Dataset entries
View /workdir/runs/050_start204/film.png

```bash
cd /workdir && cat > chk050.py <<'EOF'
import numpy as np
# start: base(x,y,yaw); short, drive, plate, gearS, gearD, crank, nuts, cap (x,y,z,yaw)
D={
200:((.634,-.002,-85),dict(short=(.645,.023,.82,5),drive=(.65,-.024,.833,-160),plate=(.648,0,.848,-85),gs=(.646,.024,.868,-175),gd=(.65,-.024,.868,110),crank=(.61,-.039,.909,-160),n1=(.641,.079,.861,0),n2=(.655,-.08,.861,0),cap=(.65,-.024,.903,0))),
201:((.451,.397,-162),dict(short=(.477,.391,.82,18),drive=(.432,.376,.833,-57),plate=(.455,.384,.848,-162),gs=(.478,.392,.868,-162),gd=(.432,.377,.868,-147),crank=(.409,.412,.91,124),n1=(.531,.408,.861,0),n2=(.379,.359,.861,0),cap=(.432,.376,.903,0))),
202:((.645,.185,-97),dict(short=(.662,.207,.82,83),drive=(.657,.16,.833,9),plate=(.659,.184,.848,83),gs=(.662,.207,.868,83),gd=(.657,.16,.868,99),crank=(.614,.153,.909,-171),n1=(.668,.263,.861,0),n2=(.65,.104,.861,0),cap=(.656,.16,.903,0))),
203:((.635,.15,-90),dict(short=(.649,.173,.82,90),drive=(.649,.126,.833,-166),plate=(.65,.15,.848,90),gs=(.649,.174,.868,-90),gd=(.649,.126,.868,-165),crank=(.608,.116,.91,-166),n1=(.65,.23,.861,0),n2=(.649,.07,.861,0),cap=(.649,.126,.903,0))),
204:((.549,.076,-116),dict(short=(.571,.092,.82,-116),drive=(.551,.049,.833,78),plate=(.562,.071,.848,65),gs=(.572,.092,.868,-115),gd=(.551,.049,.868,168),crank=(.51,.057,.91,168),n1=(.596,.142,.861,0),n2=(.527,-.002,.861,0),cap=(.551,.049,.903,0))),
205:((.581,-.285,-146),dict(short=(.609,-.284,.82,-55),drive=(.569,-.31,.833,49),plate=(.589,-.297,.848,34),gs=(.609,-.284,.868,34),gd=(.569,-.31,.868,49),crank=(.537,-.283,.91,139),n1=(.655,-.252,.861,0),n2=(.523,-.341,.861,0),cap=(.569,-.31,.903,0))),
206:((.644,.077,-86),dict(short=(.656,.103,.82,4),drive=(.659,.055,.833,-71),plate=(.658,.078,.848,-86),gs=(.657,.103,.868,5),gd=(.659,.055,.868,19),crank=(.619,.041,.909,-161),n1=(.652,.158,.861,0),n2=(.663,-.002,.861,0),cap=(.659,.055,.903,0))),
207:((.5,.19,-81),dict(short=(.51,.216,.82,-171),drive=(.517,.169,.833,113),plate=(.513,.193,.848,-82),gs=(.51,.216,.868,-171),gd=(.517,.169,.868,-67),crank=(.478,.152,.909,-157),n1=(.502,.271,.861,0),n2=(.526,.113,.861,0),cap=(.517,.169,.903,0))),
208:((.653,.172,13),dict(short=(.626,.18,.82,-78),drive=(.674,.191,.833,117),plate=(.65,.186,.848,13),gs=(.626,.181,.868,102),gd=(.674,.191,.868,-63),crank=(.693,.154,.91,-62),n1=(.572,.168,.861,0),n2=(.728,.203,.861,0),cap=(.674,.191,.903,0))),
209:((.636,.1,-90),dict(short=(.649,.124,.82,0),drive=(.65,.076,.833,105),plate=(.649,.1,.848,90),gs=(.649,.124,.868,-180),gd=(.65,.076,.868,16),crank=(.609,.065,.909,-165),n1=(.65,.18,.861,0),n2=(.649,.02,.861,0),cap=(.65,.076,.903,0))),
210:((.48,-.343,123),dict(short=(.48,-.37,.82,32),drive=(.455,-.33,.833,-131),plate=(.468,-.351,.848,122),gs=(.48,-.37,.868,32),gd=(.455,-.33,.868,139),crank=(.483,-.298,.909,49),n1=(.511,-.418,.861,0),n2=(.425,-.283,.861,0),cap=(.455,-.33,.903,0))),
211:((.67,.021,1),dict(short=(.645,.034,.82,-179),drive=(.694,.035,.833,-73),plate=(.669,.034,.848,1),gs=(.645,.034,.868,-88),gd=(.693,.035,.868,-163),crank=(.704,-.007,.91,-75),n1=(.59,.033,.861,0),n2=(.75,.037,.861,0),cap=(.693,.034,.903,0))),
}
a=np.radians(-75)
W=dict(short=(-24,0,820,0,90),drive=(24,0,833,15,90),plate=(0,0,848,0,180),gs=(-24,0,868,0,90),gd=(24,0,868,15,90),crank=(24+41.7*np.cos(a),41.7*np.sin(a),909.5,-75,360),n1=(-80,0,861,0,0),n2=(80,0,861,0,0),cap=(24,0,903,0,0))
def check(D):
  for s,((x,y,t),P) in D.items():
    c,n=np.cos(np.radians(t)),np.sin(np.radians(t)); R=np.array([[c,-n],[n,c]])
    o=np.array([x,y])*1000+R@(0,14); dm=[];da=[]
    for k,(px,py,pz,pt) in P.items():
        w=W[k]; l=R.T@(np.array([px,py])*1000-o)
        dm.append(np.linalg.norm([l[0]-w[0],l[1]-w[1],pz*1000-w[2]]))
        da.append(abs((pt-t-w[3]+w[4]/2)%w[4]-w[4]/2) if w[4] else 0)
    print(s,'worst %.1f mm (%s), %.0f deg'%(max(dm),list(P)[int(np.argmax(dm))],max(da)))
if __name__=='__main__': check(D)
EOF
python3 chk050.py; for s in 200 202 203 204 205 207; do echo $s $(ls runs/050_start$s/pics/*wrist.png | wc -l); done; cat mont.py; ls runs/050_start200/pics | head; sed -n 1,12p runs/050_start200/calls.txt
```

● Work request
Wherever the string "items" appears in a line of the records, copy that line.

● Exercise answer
  for s,((x,y,t),P) in D.items():
    for k,(px,py,pz,pt) in P.items():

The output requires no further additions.